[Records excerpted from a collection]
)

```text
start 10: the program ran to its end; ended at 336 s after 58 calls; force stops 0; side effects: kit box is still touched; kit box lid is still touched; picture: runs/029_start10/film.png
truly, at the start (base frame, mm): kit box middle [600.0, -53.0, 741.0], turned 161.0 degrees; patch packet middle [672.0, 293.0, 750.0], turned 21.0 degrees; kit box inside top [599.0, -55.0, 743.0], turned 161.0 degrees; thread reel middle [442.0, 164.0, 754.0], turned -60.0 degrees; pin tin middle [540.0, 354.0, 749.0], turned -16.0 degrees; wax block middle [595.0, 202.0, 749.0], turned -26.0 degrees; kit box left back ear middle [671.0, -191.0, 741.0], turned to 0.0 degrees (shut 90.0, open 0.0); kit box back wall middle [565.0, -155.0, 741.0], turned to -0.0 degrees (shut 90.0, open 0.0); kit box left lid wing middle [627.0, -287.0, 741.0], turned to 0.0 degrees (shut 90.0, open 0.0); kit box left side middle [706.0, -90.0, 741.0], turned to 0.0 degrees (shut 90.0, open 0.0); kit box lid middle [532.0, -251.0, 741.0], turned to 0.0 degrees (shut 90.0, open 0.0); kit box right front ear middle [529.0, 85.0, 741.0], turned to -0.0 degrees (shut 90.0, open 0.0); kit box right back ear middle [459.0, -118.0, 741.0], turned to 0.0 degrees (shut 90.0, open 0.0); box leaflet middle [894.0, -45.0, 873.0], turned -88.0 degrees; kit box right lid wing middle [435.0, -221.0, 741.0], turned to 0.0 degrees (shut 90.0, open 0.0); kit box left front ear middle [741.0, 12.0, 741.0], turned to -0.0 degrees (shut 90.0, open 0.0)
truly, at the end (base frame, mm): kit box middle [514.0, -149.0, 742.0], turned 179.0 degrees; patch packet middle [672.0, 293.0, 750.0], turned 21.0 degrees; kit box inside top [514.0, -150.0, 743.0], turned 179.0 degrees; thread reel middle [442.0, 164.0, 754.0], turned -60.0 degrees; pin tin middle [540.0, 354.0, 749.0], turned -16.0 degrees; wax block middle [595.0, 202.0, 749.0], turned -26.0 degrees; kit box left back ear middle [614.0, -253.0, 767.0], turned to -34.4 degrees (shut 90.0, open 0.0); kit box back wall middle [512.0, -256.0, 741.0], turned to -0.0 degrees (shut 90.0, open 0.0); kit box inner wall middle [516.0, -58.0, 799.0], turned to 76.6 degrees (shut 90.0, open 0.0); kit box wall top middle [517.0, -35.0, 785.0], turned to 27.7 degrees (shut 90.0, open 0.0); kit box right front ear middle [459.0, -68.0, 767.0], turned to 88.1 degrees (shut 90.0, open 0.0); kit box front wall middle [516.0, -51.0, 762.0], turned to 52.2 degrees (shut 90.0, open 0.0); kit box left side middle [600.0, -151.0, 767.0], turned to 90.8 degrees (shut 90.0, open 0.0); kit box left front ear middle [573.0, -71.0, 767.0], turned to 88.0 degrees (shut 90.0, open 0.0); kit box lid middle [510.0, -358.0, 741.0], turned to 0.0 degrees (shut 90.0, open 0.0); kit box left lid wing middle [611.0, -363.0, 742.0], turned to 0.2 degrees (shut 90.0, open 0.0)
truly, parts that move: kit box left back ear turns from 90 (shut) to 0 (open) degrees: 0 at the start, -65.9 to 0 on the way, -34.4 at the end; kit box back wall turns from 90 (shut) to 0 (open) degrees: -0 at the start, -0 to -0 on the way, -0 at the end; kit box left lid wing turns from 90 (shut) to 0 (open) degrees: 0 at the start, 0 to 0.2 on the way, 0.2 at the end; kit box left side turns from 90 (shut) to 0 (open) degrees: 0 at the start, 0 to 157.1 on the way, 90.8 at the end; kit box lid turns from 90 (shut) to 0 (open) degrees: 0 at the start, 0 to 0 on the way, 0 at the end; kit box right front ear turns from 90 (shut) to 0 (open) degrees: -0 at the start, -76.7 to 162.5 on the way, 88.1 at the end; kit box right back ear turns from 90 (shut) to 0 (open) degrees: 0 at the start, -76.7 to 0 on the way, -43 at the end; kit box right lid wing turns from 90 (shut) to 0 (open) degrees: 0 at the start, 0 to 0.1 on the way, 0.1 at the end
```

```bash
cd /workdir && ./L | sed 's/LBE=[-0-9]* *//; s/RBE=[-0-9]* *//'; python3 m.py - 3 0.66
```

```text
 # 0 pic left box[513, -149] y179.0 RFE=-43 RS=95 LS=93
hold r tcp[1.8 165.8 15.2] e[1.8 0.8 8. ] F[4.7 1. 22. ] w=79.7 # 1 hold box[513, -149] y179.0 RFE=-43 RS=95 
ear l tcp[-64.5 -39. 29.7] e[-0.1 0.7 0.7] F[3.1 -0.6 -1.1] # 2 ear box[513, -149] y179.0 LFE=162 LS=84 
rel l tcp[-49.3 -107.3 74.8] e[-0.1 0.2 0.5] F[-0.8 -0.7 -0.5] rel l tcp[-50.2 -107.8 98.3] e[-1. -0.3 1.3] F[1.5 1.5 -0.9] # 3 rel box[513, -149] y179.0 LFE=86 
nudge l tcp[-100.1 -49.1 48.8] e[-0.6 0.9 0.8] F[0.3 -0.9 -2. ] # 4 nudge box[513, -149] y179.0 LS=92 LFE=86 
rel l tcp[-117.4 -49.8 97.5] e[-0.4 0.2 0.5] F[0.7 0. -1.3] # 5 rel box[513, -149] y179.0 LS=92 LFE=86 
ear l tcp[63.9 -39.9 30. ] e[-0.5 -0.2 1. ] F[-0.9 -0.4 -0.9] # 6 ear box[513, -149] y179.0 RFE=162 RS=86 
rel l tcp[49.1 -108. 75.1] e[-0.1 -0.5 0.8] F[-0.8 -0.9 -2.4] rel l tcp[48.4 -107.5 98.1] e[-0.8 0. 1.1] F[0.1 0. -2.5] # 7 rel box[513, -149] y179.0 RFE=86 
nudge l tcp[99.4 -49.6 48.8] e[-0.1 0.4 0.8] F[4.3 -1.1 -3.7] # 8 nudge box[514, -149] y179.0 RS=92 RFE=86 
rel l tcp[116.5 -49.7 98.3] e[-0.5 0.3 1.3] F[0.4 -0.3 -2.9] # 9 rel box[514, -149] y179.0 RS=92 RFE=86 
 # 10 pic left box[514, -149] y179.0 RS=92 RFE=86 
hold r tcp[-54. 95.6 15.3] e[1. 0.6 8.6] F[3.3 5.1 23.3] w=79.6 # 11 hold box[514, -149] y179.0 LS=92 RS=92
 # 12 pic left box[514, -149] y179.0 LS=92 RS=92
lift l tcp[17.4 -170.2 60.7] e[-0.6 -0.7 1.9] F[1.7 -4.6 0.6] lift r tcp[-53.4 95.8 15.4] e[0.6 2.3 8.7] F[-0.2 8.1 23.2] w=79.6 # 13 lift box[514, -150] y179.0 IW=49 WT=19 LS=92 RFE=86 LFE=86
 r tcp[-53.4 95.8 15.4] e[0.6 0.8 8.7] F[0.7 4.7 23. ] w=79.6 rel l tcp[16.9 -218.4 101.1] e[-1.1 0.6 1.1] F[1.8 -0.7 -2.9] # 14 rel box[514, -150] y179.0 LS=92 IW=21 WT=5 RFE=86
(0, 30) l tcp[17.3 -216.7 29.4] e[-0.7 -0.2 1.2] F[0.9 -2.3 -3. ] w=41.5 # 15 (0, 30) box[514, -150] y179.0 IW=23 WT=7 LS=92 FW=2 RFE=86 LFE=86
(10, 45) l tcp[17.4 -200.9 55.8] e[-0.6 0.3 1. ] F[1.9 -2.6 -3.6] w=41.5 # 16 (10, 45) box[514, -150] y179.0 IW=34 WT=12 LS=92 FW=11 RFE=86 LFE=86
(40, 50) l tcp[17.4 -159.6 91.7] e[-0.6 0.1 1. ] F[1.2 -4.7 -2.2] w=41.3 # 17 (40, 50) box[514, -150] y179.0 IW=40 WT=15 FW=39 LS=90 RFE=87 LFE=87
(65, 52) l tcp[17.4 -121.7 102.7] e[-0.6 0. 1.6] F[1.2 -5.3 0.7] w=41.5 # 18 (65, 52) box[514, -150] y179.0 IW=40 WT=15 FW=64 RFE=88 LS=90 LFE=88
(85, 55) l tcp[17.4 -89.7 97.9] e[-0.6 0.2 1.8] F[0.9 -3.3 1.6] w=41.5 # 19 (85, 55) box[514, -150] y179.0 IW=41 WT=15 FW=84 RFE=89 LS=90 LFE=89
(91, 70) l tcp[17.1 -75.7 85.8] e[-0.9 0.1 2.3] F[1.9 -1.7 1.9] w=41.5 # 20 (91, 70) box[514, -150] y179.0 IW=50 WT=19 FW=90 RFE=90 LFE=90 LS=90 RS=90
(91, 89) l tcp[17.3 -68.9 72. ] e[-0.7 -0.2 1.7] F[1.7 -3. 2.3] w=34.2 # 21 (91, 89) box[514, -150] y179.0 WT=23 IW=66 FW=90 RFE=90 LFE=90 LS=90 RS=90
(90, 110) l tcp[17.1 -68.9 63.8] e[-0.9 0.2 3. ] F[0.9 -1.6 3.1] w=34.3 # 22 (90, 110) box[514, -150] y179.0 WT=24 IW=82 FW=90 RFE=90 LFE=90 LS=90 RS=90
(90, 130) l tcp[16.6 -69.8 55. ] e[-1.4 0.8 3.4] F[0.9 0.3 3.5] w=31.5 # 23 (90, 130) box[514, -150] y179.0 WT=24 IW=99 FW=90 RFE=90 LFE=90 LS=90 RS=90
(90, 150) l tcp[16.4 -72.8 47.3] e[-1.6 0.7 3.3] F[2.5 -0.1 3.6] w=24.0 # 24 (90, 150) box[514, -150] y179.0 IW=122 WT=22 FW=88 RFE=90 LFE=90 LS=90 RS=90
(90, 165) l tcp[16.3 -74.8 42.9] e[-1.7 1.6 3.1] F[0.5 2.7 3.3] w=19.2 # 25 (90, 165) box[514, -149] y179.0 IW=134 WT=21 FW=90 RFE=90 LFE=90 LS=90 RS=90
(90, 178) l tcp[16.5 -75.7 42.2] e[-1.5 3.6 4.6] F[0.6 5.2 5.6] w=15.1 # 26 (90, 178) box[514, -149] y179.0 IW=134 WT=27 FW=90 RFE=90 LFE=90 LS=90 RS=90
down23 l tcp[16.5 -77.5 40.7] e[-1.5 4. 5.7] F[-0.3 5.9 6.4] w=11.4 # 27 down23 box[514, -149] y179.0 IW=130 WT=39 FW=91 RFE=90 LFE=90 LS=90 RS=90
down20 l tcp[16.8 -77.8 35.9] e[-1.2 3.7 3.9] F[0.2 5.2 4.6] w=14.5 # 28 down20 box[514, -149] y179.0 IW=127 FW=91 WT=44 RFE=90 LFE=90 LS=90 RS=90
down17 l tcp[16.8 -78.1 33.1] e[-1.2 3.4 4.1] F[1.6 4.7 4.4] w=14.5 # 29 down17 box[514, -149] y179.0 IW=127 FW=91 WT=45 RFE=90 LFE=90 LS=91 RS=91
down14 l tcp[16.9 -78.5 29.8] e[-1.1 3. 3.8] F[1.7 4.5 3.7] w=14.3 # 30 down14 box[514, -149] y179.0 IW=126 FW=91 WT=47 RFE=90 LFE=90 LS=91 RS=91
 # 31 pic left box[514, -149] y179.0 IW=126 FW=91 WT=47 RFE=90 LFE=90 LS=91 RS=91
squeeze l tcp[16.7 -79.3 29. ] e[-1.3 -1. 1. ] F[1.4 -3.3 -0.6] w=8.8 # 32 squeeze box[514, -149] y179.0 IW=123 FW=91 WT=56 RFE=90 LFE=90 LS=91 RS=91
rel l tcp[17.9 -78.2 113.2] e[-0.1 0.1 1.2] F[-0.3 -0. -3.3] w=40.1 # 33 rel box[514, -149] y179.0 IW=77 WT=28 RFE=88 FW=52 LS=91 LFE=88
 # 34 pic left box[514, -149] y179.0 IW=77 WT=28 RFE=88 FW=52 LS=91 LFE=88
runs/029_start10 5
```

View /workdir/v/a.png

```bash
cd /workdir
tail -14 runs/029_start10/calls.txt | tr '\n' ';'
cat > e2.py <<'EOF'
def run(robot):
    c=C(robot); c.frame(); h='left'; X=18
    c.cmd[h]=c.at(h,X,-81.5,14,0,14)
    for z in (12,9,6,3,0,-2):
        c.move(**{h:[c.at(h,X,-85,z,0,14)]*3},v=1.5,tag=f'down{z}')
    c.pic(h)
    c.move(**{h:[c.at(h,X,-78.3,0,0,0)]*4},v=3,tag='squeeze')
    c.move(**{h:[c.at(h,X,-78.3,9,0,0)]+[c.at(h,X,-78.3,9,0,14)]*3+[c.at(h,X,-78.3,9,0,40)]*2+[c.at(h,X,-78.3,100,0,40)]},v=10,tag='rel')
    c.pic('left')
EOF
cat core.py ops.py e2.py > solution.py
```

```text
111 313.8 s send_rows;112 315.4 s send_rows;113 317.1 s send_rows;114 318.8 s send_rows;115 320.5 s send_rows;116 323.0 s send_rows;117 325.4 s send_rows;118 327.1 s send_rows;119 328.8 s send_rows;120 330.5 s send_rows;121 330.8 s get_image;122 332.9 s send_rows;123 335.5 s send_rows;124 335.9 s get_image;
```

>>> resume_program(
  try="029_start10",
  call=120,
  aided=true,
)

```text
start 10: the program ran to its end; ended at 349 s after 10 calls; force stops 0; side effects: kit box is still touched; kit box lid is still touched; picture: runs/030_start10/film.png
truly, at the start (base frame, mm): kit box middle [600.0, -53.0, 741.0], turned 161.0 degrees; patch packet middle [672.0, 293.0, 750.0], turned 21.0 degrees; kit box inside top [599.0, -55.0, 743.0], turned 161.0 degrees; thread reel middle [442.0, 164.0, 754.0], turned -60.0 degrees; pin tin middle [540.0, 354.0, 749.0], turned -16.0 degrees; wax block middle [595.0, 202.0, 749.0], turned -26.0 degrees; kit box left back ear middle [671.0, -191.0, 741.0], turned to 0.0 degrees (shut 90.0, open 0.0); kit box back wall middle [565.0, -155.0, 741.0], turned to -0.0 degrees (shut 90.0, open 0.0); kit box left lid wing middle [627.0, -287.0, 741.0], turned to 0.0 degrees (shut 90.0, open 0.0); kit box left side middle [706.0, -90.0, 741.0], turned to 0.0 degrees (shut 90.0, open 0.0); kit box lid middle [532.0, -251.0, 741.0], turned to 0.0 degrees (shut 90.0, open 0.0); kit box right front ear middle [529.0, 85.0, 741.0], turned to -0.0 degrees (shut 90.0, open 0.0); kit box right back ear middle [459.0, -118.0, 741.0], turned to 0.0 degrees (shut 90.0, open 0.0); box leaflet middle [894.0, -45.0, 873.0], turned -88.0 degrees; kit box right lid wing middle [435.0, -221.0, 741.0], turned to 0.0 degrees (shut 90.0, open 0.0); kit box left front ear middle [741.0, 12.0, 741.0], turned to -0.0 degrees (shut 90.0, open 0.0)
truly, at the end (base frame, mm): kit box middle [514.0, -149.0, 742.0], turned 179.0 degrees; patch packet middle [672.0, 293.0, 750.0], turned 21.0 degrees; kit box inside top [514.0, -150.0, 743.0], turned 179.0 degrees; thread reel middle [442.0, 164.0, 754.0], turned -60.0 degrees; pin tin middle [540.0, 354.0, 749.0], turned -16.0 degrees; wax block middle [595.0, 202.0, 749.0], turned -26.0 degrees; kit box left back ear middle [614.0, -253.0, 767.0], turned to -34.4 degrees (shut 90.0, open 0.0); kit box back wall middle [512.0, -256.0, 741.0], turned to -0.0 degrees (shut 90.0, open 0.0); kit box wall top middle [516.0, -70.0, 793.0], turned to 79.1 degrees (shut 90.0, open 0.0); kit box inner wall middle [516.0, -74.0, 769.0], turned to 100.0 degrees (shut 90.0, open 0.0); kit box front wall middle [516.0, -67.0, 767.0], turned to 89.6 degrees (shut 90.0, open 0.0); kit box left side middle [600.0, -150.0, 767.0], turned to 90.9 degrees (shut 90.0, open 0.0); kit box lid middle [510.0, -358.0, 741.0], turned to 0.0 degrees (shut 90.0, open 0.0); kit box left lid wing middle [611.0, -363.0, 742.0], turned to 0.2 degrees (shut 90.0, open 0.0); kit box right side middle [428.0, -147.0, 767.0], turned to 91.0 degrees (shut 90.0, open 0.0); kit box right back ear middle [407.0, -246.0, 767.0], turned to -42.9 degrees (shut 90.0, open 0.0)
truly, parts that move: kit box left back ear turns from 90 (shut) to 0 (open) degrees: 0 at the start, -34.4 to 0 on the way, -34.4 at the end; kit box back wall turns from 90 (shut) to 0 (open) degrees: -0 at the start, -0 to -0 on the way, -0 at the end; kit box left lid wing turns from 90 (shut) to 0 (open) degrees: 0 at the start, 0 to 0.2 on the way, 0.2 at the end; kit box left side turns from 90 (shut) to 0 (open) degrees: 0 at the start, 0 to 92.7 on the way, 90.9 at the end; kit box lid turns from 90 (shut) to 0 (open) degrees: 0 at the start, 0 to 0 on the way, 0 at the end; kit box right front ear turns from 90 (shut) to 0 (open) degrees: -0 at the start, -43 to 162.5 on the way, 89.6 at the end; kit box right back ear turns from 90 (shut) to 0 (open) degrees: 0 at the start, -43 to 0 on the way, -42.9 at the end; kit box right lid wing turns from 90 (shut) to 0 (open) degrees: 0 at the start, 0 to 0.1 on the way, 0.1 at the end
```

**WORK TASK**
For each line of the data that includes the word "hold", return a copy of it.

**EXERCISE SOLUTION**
hold r tcp[1.8 165.8 15.2] e[1.8 0.8 8. ] F[4.7 1. 22. ] w=79.7 # 1 hold box[513, -149] y179.0 RFE=-43 RS=95 
hold r tcp[-54. 95.6 15.3] e[1. 0.6 8.6] F[3.3 5.1 23.3] w=79.6 # 11 hold box[514, -149] y179.0 LS=92 RS=92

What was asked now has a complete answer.